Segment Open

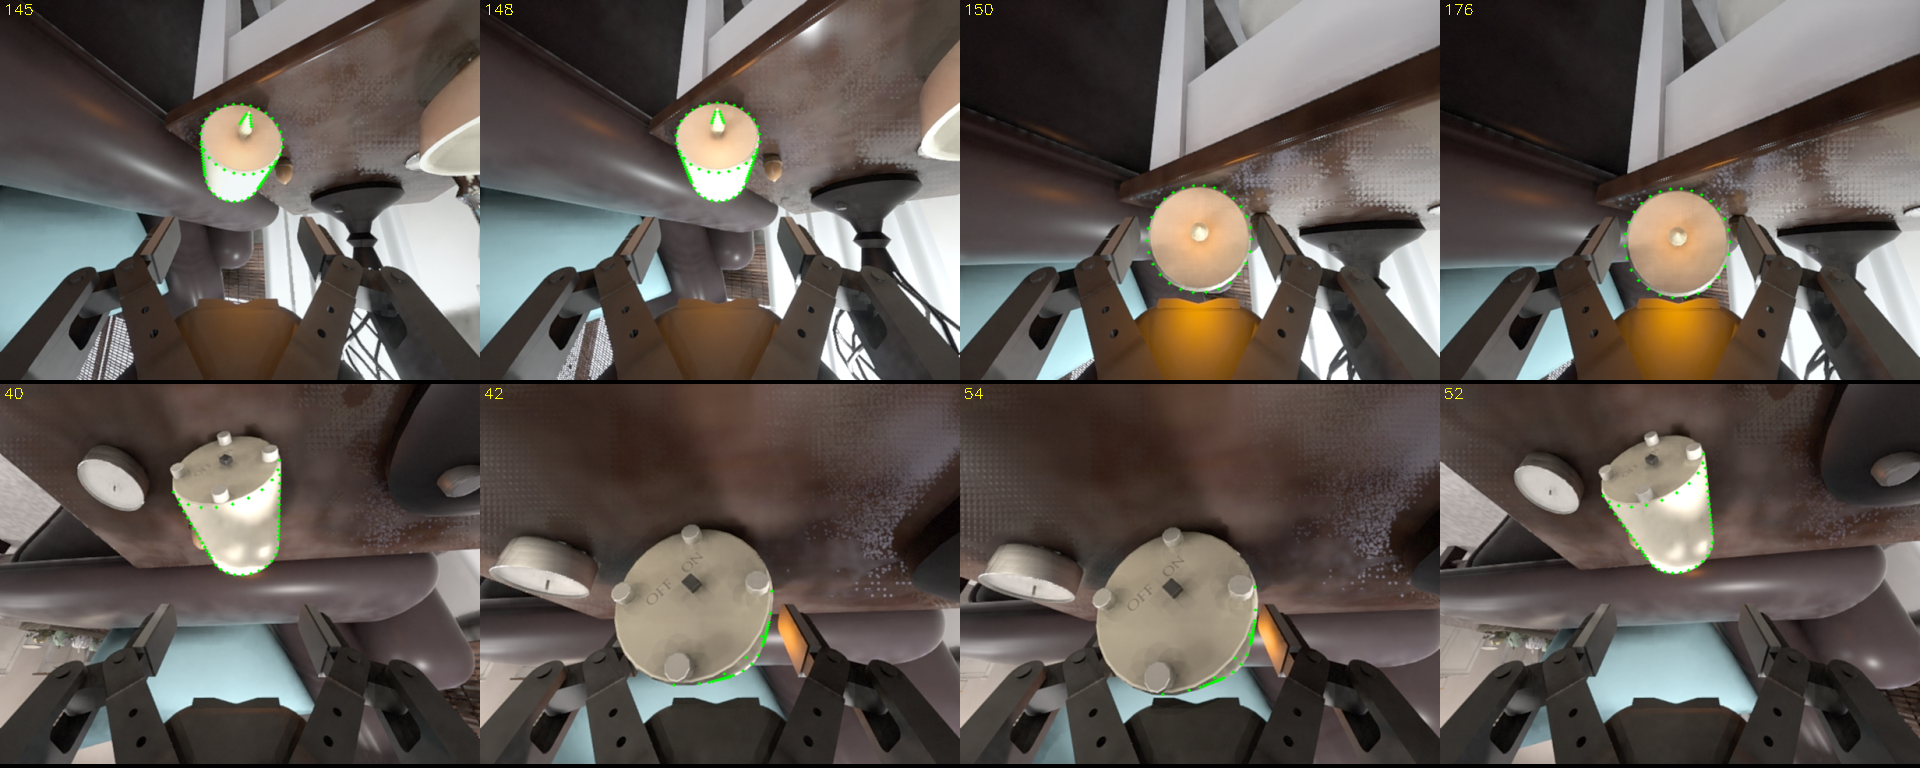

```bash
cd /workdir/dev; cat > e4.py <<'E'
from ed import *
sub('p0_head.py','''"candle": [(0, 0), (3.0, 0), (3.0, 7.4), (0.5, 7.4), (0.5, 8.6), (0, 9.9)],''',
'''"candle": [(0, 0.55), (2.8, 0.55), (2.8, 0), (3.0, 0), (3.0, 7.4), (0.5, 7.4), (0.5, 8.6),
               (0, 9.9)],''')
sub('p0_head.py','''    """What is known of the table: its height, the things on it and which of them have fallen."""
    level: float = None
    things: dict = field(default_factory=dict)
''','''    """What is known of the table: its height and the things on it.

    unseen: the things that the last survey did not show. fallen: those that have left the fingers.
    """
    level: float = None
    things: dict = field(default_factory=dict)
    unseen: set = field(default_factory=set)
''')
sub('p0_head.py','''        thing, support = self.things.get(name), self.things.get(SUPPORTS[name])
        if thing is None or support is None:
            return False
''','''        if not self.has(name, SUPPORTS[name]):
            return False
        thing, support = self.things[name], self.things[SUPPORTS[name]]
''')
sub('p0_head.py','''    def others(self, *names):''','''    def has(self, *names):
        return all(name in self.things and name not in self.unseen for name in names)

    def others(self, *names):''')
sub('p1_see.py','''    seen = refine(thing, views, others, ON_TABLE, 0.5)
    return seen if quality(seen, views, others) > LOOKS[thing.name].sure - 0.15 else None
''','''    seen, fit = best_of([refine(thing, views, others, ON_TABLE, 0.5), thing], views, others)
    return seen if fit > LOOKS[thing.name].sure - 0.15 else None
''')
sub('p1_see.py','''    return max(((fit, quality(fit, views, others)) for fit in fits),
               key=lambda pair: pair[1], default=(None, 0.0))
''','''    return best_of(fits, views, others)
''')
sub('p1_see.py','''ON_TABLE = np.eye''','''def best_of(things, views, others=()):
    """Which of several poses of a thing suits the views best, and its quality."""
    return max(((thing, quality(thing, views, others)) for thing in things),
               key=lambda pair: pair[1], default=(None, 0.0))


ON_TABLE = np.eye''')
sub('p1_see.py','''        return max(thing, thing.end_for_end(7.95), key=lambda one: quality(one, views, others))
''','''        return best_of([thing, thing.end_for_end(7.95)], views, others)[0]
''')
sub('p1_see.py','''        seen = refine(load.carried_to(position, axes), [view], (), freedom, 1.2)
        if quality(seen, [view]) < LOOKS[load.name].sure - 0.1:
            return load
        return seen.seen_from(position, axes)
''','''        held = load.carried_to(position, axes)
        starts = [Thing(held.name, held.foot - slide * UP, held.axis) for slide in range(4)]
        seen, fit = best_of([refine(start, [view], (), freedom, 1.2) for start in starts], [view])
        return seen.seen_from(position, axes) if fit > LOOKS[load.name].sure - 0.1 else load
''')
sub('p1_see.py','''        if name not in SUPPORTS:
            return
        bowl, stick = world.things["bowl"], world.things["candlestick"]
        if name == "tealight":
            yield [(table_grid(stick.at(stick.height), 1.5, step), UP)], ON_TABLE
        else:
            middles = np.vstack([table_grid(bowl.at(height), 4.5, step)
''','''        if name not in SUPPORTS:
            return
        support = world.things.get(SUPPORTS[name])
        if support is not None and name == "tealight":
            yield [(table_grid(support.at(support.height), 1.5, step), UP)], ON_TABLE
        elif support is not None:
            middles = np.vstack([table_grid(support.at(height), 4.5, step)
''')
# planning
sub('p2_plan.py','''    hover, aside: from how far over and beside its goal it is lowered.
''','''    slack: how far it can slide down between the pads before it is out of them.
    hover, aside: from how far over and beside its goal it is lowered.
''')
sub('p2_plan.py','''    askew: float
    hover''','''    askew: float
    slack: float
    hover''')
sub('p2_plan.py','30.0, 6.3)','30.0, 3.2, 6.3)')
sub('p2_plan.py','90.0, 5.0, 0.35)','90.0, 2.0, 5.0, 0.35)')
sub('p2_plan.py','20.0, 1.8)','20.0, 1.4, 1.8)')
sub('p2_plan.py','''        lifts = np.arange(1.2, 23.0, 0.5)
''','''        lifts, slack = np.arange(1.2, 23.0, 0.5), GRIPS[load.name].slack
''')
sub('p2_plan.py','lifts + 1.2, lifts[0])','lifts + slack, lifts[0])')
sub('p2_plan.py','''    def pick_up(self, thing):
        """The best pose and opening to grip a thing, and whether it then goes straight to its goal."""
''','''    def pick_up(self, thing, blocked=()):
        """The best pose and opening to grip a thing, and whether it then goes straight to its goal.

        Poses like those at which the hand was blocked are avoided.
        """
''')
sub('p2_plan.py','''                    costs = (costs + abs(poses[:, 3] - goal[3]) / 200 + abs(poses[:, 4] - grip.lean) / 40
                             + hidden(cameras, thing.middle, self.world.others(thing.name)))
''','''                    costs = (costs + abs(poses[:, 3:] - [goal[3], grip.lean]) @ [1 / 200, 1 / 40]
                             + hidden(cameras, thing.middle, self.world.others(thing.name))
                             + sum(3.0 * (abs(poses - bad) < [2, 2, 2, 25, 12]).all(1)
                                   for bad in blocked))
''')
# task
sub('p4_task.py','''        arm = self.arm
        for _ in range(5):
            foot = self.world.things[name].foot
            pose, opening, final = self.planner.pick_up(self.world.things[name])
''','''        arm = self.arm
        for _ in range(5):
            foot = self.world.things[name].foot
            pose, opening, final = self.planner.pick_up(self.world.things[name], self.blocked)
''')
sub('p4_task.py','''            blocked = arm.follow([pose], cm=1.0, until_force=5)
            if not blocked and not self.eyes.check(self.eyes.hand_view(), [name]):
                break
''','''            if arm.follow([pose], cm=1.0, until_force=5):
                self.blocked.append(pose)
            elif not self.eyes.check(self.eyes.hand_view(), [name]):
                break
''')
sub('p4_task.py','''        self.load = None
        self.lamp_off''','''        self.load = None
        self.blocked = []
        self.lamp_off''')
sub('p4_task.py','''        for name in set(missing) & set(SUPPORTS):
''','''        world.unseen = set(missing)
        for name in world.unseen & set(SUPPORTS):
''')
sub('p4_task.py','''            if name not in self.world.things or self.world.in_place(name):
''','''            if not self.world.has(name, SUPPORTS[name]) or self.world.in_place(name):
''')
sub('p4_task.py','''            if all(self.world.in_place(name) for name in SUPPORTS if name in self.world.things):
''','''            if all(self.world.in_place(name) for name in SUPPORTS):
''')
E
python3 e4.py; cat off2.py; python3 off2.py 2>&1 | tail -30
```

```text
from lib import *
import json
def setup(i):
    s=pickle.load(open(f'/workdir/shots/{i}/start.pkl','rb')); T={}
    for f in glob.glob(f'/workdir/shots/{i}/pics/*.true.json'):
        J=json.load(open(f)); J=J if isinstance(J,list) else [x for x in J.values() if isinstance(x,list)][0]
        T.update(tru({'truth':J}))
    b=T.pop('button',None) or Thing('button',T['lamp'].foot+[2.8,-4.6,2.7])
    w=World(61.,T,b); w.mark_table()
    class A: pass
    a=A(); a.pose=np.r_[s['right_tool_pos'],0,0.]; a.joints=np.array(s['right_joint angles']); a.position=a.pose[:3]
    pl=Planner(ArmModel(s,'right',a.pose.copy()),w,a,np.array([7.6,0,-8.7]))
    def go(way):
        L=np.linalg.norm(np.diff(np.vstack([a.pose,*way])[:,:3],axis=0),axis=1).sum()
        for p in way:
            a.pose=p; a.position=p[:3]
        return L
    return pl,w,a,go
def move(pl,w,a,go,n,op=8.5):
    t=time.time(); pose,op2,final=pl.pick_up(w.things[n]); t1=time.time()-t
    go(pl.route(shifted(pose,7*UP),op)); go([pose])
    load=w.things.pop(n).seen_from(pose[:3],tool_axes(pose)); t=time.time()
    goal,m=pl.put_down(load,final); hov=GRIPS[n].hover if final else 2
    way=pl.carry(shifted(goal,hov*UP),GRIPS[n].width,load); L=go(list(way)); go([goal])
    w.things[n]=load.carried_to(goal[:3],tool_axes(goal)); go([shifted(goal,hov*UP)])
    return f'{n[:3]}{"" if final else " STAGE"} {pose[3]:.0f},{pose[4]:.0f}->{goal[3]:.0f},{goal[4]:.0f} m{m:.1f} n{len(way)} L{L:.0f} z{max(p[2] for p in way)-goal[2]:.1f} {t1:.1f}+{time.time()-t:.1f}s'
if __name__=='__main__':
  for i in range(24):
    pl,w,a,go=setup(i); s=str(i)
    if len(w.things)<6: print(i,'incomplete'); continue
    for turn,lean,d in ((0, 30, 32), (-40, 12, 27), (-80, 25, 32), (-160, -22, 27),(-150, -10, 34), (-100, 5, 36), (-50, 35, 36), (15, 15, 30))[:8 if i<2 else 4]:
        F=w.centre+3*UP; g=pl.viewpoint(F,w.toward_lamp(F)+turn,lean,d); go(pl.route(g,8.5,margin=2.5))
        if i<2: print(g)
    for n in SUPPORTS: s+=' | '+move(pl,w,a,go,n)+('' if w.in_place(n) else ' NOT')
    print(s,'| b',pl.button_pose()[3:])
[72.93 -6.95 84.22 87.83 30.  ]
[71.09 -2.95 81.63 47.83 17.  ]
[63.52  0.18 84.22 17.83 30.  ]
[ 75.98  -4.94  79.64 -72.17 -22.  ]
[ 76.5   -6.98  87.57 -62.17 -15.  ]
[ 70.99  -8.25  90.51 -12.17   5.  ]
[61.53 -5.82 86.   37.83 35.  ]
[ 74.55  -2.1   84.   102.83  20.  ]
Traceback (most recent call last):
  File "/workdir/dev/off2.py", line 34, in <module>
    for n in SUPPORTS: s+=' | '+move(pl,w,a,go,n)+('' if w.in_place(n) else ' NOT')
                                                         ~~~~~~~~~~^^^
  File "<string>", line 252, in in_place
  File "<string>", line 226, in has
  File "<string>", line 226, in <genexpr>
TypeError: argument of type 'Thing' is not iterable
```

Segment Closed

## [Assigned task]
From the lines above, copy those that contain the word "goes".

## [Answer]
        """The best pose and opening to grip a thing, and whether it then goes straight to its goal."""
        """The best pose and opening to grip a thing, and whether it then goes straight to its goal.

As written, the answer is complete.